8-PS3-2 Develop a model to describe that when the arrangement of objects interacting at a distance changes, different amounts of potential energy are stored in the system.
Space Systems Students who demonstrate understanding can:
8-ESS1-1 Develop and use a model of the Earth-sun-moon system to describe the cyclic patterns of lunar phases, eclipses of the sun and moon, and seasons.
8-ESS1-2 Develop and use a model to describe the role of gravity in the motions within galaxies and the solar system.
8-ESS1-3 Analyze and interpret data to determine scale properties of objects in the solar system.
History of Earth Students who demonstrate understanding can:
8-ESS1-4 Construct a scientific explanation based on evidence from rock strata for how the geologic time scale is
used to organize Earth’s 4.6-billion-year-old history.
Growth, Development, and Reproduction of Organisms Students who demonstrate understanding can:
8-LS3-1 Develop and use a model to describe why structural changes to genes (mutations) located on chromosomes may affect proteins and may result in harmful, beneficial, or neutral effects to the structure and function of the organism.
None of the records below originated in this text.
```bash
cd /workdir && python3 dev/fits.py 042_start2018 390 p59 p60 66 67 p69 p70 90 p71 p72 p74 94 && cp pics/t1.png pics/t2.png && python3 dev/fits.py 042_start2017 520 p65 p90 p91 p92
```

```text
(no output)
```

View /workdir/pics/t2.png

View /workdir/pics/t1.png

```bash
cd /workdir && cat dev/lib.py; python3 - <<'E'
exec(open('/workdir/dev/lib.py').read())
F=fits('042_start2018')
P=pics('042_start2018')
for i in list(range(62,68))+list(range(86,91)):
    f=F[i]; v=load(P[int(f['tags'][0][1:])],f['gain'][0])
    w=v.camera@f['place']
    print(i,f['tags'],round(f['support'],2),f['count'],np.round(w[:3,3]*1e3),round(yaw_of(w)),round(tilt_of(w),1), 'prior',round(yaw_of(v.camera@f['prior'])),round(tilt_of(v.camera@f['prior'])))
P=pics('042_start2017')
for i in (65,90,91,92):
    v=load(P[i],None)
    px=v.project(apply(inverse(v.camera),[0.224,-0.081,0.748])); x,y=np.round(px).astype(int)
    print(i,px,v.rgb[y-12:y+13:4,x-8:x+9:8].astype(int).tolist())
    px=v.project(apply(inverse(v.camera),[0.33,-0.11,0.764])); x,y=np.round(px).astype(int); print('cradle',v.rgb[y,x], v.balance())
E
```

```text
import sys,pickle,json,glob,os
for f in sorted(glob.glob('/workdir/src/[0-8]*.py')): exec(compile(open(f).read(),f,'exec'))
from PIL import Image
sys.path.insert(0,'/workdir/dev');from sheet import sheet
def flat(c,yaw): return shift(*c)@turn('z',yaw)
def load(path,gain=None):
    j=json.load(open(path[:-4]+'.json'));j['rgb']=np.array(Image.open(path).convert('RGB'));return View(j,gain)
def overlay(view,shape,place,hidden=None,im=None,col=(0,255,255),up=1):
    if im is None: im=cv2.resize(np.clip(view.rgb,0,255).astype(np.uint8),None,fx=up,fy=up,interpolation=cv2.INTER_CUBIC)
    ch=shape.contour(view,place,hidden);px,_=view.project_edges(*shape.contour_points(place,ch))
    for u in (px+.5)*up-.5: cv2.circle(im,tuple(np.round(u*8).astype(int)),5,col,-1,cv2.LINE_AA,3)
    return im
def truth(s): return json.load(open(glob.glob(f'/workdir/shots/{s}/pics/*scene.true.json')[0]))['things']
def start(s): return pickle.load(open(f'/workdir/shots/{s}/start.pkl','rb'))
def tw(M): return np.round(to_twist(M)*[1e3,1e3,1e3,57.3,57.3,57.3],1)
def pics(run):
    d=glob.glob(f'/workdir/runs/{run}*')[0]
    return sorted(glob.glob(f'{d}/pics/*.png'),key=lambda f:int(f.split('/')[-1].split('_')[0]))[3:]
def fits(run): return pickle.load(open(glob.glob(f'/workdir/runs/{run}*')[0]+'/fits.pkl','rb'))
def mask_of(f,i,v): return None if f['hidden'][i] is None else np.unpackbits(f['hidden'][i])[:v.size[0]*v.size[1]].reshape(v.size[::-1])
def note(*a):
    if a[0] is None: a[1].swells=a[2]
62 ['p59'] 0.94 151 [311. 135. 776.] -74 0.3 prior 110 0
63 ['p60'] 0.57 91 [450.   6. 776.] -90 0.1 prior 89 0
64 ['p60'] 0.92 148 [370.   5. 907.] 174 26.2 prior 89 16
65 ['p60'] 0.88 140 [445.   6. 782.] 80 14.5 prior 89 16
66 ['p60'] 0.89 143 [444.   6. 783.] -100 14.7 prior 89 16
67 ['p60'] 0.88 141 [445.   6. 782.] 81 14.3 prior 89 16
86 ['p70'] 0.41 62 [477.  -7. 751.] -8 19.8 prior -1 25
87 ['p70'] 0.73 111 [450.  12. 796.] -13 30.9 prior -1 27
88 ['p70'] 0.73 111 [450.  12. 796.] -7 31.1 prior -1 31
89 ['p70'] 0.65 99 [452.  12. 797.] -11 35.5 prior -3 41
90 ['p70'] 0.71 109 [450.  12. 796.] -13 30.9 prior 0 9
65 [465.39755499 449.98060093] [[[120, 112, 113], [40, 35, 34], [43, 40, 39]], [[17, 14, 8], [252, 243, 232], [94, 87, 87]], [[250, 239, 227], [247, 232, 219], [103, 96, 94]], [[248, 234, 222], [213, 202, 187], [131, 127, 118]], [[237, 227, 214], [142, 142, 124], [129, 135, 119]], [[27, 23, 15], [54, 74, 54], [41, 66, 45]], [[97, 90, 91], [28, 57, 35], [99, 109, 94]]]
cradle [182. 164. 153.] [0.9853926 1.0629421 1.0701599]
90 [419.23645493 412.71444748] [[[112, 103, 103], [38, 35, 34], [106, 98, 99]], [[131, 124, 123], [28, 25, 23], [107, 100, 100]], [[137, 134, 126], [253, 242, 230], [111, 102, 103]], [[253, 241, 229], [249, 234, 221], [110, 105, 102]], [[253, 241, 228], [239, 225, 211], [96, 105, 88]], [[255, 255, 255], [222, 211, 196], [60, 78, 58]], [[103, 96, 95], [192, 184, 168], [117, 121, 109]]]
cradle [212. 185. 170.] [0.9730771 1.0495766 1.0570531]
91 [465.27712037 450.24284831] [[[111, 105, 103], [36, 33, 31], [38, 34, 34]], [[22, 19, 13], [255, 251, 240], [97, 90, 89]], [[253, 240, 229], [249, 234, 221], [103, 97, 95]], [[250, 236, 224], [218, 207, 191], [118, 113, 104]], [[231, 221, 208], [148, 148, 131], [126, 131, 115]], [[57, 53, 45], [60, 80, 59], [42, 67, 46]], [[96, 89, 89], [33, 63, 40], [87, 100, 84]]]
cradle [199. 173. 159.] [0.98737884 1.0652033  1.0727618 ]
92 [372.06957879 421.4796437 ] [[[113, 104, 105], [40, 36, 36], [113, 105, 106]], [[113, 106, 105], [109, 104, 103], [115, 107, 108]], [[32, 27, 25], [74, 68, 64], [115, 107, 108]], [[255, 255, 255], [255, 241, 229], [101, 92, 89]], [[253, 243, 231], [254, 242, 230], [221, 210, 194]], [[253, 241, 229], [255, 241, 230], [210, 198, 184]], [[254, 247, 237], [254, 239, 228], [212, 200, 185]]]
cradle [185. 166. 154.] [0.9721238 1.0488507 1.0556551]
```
8-LS4-5 Gather and synthesize information about the technologies that have changed the way humans influence the inheritance of desired traits in organisms.
Natural Selection and Adaptations Students who demonstrate understanding can:
8-LS4-1 Analyze and interpret data for patterns in the fossil record that document the existence, diversity, extinction, and change of life forms throughout the history of life on Earth under the assumption that natural laws operate today as in the past.
8-LS4-2 Apply scientific ideas to construct an explanation for the anatomical similarities and differences among modern organisms and between modern and fossil organisms to infer evolutionary relationships.
8-LS4-3 Analyze displays of pictorial data to compare patterns of similarities in the embryological development across multiple species to identify relationships not evident in the fully formed anatomy.
8-LS4-4 Construct an explanation based on evidence that describes how genetic variations of traits in a population increase some individuals’ probability of surviving and reproducing in a specific environment.
8-LS4-6 Use mathematical representations to support explanations of how natural selection may lead to increases and decreases of specific traits in populations over time.
Engineering, Technology, and Applications of Science Students who demonstrate understanding can:
8-ETS1-1 Define the criteria and constraints of a design problem with sufficient precision to ensure a successful
solution, taking into account relevant scientific principles and potential impacts on people and the natural
environment that may limit possible solutions.
8-ETS1-2 Evaluate competing design solutions using a systematic process to determine how well they meet the
criteria and constraints of the problem.
8-ETS1-3 Analyze data from tests to determine similarities and differences among several design solutions to identify
the best characteristics of each that can be combined into a new solution to better meet the criteria for
success.
8-ETS1-4 Develop a model to generate data for iterative testing and modification of a proposed object, tool, or
process such that an optimal design can be achieved.